Traditional business intelligence technologies have helped the organizations to gain deeper insight from their data. With the help of intuitive charts, KPIs, verified numbers and facts, business can analyze customer choices, business trends, buying behaviors and preferences. Analytics have helped to predict the pattern for the future as well. This is great, thanks to the big data, analytics, and business intelligence technologies.
But, what next?
One key question these technologies were unable to address is:
- Why do customers make those choices
- Why some behaviour patterns are more common than others?
This is where a more qualititative approach can help the business, precisely what thick data is all about.
What is thick data?
Thick data is qualitative information that provides insights into the everyday emotional lives of consumers. It explains “why” questions such as:
- Why consumers have certain preferences?

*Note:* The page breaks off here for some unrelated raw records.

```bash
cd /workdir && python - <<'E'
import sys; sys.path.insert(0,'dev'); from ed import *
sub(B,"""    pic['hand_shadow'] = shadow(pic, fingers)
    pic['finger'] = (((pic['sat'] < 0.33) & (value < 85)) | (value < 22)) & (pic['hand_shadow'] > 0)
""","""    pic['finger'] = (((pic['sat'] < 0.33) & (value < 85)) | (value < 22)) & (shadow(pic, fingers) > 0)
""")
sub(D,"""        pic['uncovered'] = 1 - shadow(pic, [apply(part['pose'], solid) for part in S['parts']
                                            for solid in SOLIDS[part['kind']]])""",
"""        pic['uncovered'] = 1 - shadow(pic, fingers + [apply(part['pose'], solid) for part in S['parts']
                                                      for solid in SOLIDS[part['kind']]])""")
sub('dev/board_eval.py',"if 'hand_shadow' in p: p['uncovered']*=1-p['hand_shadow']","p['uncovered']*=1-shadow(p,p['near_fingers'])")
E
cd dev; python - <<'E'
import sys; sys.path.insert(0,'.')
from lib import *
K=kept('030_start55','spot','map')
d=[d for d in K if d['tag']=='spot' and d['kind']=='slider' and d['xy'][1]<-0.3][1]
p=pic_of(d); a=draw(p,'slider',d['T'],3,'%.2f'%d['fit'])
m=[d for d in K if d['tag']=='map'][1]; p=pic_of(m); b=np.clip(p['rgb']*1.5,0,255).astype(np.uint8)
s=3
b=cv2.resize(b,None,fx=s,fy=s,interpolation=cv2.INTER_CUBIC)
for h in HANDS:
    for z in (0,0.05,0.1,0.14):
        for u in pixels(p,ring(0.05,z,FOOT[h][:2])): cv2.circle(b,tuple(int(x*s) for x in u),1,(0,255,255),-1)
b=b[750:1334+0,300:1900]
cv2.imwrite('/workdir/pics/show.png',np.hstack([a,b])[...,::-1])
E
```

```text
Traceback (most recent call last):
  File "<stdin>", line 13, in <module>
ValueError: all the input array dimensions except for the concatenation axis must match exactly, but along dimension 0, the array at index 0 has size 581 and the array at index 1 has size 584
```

- Why they behave the way they do?
- Why certain trends stick?
Companies gather this data by conducting primary and secondary research in the form of surveys, focus groups, interviews, questionnaires, videos and other various methods. Ultimately, to understand people’s actions and what drives them to your business (or not), you need to understand the humanistic context in which they pursue these actions.
Case study of Lego using Thick Data
Lego is a Danish family-owned company based in Billund, Denmark. It is best known for the manufacture of Lego-brand toys, consisting mostly of interlocking plastic bricks. Company aims to inspire and develop the builders of tomorrow through creative play and learning.

Lego was near collapse in the early 2000’s because they lost touch with their customers.
After failed attempts to re-position the company with action figures and other concepts, Jorgen Vig Knudstorp, CEO of the Danish Lego firm, decided to engage in a major qualitative research project. Children in five major global cities were studied to help Lego better understand the emotional needs of children in relation to legos. After evaluating hours of video recordings of children playing with legos, a pattern emerged. Children were passionate about the “play experience” and the process of playing. Rather than the instant gratification of toys like action figures, children valued the experience of imagining and creating.
The results were clear; Lego needed to go back to marketing its traditional building blocks and focus less on action figures and toys. Today, Lego is once again a successful company, and thick data proved to be its savior.
How Samsung used Thick Data to drive its TV portfolio?
Samsung relied on external help for conducting hours of interviews, analysing videos and listening to conversations, while looking for an answer to “What does the TV mean in the modern household?”
Research revealed that to most people, TVs aren’t electronics, but furniture.

From this essential insight, the Samsung team redesigned their TVs, going for a modernist approach and changing their marketing strategy, based on customer feedback.
How exactly thick data can be used for your business?
Thick Data can bring a top-notch differentiator to any organization, thus helping businesses to uncover the kinds of insights that most of the quantitative approaches do not give. Lets explore some of the opportunities that thick data can bring to you.
- Product design
Xerox uses ethnographic methods alongside analytics and other BI methods. Ellen Issacs, a Xerox PARC ethnographer spoke about the importance of Thick Data in design: “even when you have a clear concept for a technology, you still need to design it so that it’s consistent with the way people think about their activities . . . you have to watch them doing what they do.”
Therefore a product design company should not only rely on what its analytics and AI systems have to say about customer preferences, also make use of thick data to enhance their offerings.
- Organization changes
Every organization needs a strategy to evolve over time to meet its objectives. This strategy comprises of actions a company intends to take to achieve long-term goals. Thick data can immensely help to meet organization strategy or re-implementation strategy changes.
Thick data experts can work alongside business leaders to understand the impact and context of changes to from a cultural perspective to determine which changes are advisable and how to navigate the process. Presense of thick data experts can minimize the disruptive impact that such changes can make.
- Corporate branding
An article published in the May 2013 issue of Fast Company magazine has an interesting account of a case where thick data champions won accolades at a time when big data experts failed to deliver. JCrew could not get the brand turnaround and that is when they employed thick data experts who understood what consumers wanted. One employee, Jenna Lyons was given the opportunity to implement iterative, experimental, and real-time testing of products with consumers. Her approach resonated with consumers, transforming Jcrew into a cult brand and tripling its revenues.
Organizations can increase their effort to gather more thick data about its consumers and market presense, that can help to make it branding more powerful.
Conclusion:
It’s crucial for successful companies to analyze the emotional way in which people use their products or services to develop a better understanding of their customers. By using thick data, companies can develop a positive relationship with their customers and it becomes easier for those companies to maintain happy customers and attract new ones.